For caregivers, it's OK to feel good and bad
By Angela Lunde October 30, 2010
In a recent blog, Linda wrote: "As a caregiver, this early stage of my husband's Alzheimer's is a bag of mixed actions. He's not reacted to the diagnosis any more than a common cold. I often feel he is kidding around with me and finding ways to get out of doing things. I don't know what to feel and I don't know what to do. What is going on?"
I wanted to share some thoughts on what Linda wrote because I'm convinced many other Alzheimer's caregivers feel the same. One of the most common neuropsychiatric symptoms in Alzheimer's is apathy. Apathy is a symptom of the disease caused by changes in certain regions of the brain.
Persons with apathy show a lack of interest, initiation and motivation. Activities that they once engaged in seem of little interest anymore. They appear passive, indifferent and may lack "normal" emotion or concern toward others or the environment around them.
When apathy is present, Alzheimer's caregivers often describe their loved ones as stubborn or lazy. Caregivers feel that they have to take responsibility for everything; understandably, this can lead to conflict. Caregivers can feel like they are constantly giving orders, nagging, and questioning the intentions of their loved one with the disease. Over time, they may feel resentment toward their loved one, and become more angry and overwhelmed as their caregiving responsibilities increase.

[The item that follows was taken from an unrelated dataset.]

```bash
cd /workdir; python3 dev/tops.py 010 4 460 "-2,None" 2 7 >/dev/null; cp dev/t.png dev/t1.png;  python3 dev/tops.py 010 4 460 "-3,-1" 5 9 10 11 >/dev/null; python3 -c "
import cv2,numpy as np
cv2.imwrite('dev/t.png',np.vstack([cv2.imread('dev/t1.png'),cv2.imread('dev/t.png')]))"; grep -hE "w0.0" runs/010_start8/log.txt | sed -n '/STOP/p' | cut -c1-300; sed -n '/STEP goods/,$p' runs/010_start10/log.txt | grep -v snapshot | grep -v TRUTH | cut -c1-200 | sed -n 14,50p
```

It's important to keep in mind that persons with Alzheimer's generally lack the ability to scheme or plot a way to "get out of" something. No degree of nagging or persuasion will motivate someone with apathy. In addition, pointing out their lack of interest, inability to complete common tasks, or overall unwillingness, will not improve the situation. In fact, it will probably make things worse.
This does not mean that Alzheimer's caregivers should never feel angry. To the contrary, caregivers have every right to feel all emotions that come their way — anger, fear, sadness, guilt, pain. If caregivers don't give themselves permission to feel what they feel, all emotions eventually go numb. To feel love, joy, contentment, we must accept whatever our lives (and our feelings) are at the moment. Give yourself permission to feel it all Linda — good and bad.